Eighteenth Century Collections Online

Eighteenth Century Collections Online (ECCO) is a digital collection of books published in Great Britain during the 18th century.[1][2]

Gale, an education publishing company in the United States, assembled the collection by digitally scanning microfilm reproductions of 136,291 titles.[1][3] Documents scanned after 2002 are added to a second collection, ECCO II. As of January 2014, ECCO II comprises 46,607 titles.[4]

Conversions and access

So far 2,231 texts have been released free to the public[5] through the work of the University of Michigan’s Text Creation Partnership. Rather than OCR, they rekey the texts[6] and tag them with TEI.[7] Their aim is to enable improved access to a fraction of the collection: they are making SGML/XML text editions for 10,000 books.[8] In addition to the free version, subscription access is also offered.[7]

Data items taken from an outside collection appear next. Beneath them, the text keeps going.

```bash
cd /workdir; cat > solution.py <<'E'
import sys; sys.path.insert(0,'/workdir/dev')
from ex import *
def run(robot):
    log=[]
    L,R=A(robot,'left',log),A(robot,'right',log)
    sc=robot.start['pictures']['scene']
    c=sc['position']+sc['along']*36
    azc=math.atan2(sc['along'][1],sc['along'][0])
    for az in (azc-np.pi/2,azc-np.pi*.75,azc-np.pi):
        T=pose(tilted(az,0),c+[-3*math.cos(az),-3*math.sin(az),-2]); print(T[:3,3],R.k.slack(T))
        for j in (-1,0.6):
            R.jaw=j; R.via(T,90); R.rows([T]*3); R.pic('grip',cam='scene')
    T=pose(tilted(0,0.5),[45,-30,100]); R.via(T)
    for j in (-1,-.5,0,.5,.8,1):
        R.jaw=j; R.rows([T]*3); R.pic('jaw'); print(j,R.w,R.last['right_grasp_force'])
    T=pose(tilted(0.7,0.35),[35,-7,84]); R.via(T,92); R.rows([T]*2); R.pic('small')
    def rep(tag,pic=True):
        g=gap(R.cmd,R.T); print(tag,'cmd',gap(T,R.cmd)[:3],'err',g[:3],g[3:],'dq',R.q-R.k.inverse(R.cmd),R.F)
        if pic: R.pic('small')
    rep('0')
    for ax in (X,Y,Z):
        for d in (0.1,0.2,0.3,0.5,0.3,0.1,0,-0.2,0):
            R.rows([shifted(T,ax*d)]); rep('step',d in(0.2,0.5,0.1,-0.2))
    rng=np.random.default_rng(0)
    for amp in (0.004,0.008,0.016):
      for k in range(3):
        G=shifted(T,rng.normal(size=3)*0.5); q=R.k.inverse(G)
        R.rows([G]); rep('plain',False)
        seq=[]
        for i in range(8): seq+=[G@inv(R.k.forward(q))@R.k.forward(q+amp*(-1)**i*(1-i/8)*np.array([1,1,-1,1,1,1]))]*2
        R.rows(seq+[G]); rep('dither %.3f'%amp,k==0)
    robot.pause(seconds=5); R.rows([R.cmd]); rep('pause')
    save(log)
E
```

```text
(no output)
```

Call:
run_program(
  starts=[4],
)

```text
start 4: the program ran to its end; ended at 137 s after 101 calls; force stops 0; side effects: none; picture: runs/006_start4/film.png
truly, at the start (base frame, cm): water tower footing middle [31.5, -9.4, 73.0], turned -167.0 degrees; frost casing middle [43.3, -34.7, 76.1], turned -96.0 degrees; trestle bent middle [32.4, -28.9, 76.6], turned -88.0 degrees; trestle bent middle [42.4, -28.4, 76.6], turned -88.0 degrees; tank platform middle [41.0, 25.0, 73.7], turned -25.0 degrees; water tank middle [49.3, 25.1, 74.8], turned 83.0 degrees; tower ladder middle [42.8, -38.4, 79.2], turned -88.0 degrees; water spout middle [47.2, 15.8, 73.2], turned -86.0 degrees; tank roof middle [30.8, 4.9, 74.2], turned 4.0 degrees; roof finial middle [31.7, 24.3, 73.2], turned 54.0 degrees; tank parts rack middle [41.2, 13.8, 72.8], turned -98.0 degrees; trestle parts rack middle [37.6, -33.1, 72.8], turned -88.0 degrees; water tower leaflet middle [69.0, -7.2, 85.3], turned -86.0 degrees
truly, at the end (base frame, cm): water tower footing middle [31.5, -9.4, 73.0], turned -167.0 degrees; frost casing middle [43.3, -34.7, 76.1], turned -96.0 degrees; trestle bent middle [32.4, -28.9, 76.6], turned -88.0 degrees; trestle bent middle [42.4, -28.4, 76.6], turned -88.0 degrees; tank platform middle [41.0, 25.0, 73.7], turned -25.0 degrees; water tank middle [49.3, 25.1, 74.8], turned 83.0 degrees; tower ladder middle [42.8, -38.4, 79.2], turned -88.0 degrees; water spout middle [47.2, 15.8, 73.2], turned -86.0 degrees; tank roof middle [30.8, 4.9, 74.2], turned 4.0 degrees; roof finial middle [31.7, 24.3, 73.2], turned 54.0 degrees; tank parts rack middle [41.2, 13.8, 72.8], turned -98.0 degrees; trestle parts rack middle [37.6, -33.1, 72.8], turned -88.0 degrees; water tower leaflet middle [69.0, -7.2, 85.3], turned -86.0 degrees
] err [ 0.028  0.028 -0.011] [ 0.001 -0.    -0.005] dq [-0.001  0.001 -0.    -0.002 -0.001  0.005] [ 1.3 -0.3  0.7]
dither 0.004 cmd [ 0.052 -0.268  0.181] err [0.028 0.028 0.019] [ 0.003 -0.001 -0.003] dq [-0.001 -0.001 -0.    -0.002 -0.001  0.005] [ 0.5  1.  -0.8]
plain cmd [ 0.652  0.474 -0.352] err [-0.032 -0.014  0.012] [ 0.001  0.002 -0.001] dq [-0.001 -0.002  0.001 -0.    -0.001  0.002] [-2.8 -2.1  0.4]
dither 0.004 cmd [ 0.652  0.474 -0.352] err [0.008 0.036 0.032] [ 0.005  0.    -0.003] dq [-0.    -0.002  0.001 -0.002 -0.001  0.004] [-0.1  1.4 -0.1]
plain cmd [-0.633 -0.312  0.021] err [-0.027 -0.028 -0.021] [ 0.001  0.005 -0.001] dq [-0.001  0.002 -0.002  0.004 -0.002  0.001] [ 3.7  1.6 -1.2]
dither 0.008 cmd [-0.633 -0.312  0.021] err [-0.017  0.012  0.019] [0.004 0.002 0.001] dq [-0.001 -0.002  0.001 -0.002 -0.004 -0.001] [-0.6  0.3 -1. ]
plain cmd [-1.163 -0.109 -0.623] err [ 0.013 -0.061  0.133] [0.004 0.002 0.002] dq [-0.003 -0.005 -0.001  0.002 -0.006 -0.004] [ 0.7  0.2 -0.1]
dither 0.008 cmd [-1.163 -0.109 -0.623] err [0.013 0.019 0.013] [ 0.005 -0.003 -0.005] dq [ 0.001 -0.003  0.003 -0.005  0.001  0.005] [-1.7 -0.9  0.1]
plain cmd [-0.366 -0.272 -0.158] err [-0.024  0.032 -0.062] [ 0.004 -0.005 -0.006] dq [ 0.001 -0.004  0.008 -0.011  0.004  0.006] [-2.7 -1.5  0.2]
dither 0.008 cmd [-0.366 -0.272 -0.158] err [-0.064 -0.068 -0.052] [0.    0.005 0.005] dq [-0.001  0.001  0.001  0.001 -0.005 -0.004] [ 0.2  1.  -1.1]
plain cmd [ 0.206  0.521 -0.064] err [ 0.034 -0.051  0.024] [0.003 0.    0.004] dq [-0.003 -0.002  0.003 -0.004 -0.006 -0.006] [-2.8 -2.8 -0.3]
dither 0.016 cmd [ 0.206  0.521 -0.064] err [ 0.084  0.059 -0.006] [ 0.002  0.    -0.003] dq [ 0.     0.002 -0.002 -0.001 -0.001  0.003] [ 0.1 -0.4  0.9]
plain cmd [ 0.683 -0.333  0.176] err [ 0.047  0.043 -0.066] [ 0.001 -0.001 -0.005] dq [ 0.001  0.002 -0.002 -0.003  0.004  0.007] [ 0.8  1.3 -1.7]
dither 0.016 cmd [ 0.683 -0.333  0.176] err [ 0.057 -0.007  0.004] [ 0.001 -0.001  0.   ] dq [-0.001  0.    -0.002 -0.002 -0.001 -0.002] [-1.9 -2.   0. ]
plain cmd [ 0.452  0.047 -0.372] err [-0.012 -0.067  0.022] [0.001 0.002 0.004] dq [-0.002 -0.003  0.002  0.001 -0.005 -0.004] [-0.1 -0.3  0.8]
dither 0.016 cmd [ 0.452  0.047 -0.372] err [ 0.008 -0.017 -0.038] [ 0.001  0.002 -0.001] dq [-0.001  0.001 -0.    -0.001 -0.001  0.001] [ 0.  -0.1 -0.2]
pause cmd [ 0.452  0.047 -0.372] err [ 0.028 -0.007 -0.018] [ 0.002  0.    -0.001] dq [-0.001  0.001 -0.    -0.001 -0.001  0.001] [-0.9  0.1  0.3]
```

Text analytic tools are available on this subset through the Text Analysis Portal for Research project.[9]

One of the "Text Creation Partners", the University of Oxford, has converted the public domain texts into free, publicly accessible versions, in accordance with the Text Encoding Initiative P5 guidelines, and makes them available in a variety of file formats, including HTML and EPUB via the Oxford Text Archive.[10]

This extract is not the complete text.